Friday, April 4th, 2008

I’ve got to admit it’s getting better
A little better all the time
(it can’t get more worse)
-
Lennon/McCartney, “Getting Better”

You could say I’ve lost my faith in science and progress…
- Sting, “If I Ever Lose My Faith”

Most people in the Western world probably know who Charles Darwin is, and understand that that he had something to do with formulating the theory of evolution. If they haven’t learned about him in school, they’ve seen his name inside the little walking fish emblems on many cars. It seems lately that he has become something of a poster child for evolution, scorned by some and sainted (in a matter of speaking) by others.  If he were still alive, he’d probably be wishing people would stop talking about him and leave him in peace.

A few days ago I wrote about the arrogance that is attached to modernism, still the pervasive worldview in the West. Modernism, I think, is essential to our current understanding of science, or at the very least is so intertwined that it’s hard to tell them apart. As I wrote, I think this is true of much Evangelical theology as well, where elements of the scientific approach to knowledge has permeated our thinking. Modernism, growing out of the Enlightenment and the rediscovery and molding of Greek philosophy, focused knowledge on the part rather than the whole, on the individual rather than the community.
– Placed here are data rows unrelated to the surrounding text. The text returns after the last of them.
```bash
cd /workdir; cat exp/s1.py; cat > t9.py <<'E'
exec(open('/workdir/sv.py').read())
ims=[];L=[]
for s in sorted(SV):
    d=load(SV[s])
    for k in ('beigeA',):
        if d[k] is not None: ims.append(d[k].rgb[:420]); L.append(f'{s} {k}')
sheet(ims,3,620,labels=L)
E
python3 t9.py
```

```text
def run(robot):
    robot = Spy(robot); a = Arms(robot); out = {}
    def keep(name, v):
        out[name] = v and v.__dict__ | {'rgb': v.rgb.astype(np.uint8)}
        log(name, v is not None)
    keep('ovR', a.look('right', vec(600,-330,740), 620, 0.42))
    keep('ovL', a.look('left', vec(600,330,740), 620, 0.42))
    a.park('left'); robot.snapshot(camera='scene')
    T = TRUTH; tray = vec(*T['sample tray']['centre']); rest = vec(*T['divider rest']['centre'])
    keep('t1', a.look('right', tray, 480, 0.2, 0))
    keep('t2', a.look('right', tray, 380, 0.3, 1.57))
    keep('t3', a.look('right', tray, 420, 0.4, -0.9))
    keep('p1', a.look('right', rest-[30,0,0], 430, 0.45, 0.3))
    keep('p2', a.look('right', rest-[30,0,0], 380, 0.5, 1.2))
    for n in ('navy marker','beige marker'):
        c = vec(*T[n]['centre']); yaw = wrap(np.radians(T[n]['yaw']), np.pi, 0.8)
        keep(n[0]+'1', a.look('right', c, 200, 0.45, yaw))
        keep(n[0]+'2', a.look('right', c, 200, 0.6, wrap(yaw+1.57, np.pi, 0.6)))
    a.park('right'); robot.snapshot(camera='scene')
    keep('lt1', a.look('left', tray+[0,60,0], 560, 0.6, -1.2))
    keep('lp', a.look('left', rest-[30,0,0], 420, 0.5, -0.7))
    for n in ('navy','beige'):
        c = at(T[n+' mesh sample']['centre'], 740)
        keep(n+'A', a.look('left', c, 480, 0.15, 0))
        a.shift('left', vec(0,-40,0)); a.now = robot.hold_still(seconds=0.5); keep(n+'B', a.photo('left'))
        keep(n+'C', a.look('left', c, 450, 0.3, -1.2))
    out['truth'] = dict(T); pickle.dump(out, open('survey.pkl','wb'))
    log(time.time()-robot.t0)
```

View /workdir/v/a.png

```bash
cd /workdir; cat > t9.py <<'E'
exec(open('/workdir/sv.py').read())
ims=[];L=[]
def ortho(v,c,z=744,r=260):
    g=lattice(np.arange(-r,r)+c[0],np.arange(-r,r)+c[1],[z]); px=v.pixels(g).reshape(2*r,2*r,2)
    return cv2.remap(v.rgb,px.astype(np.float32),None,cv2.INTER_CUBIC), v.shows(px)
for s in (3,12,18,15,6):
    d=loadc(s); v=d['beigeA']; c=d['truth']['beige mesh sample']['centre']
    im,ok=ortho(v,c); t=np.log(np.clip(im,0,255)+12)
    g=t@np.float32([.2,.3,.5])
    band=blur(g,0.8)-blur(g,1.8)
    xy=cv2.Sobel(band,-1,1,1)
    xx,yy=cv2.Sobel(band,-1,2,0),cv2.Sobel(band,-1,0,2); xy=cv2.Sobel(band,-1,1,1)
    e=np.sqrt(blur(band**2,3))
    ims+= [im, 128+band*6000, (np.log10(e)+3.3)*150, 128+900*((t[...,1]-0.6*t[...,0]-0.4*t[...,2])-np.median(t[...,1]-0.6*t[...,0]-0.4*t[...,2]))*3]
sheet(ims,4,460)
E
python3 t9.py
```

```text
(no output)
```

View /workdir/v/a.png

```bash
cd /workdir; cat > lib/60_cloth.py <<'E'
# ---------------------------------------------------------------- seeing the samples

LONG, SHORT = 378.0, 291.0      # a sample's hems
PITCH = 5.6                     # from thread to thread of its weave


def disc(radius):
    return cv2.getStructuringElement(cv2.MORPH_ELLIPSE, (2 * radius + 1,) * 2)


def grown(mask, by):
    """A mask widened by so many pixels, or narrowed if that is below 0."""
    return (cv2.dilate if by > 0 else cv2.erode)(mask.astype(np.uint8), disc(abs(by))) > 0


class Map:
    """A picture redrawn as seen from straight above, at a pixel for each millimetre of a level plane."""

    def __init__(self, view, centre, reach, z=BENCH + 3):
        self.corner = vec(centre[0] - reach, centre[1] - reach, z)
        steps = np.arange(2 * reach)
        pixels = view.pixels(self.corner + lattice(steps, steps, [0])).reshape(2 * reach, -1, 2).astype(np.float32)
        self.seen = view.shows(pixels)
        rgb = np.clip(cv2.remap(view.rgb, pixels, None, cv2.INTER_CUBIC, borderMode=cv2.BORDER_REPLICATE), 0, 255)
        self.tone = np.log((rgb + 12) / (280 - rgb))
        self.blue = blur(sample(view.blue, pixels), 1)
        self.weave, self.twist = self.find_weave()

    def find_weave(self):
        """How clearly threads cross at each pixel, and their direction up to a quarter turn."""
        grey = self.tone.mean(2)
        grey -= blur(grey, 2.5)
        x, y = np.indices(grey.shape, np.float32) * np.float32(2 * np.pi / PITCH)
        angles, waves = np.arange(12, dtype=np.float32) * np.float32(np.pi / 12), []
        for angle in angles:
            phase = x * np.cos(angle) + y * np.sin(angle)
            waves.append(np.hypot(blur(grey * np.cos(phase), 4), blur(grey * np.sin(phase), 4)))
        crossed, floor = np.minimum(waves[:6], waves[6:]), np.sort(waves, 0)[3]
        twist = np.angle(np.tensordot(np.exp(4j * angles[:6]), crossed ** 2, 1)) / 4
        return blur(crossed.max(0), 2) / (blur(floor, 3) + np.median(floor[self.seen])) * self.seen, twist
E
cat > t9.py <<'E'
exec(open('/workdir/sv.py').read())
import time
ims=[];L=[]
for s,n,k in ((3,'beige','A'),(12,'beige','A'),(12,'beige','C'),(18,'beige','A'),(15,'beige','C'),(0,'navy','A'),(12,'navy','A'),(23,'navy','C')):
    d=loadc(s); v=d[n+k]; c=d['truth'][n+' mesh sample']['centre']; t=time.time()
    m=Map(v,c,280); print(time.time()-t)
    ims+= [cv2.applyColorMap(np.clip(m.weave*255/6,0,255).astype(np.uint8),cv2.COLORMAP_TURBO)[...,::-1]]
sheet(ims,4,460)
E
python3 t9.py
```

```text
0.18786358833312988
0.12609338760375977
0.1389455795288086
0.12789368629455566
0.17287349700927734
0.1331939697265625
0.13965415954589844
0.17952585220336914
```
As a result, you could say that Modernism often fails to see the forest for the trees. Modernism also brought us the myth of objectivity, and the fundamental belief in progress.

In NT Wright’s Surprised by Hope, he discusses the myth of progress and it’s impact on the church as well as on society. He had this to say about Darwin, and the rise of Darwinian thought:

… Darwin was himself not so much the great new thinker, coming from nowhere to his radical new idea, but rather the exact product of his times, one particular high-water mark in the onward rush of liberal modernist optimism, himself the product of a particular evolution of Western thought. The eagerness with which his ideas were embraced and reapplied not only in the narrow biological sphere in which they belonged but also in far wider areas such as society and politics indicates well enough the mood of his times.  …  Evolution, in this more general sense of progress, was already widely believed; it was a deeply convenient philosophy for those who wanted to justify their own massive industrial and imperial expansion; Darwin geve it some apparent scientific legitimacy, which was quickly acted upon and which, within half a century, had been used to justify everything from eugenics to war.  

Wright talks about how this notion of progress - that change is ultimately for the better, and that the future is necessarily better than the past - was adopted by the church as well as by science, and social Darwinism became the social gospel, the belief that the meddling of the church could solve the problem of evil. Not that social work (what we call the mercy ministries) isn’t good, but we can see every day in the news that we as a race - and even as Americans - are no less evil than we were 150 years ago.

What I am asking myself is what is probably the foundational post-modern question (or at least should be): “If we were able to remove the elements of modernism, what would we have left of Christianity, and of science?”  It’s one thing, of course, to ask this question (i.e. “deconstruct”) of Christianity, but altogether another thing to ask this of science.  Without the foundational worldview of modernism, could science survive?  If so, what would it look like? 

I have some thoughts, and I think that especially in areas like quantum physics, where cause and effect sometimes breaks down, we are beginning to see some of this.  To quote from yet another song, “The times, they are a changing.” If Darwin was a product of his times, what kind of scientist is a product of our time?  These are some of the things I think about when I should be sleeping.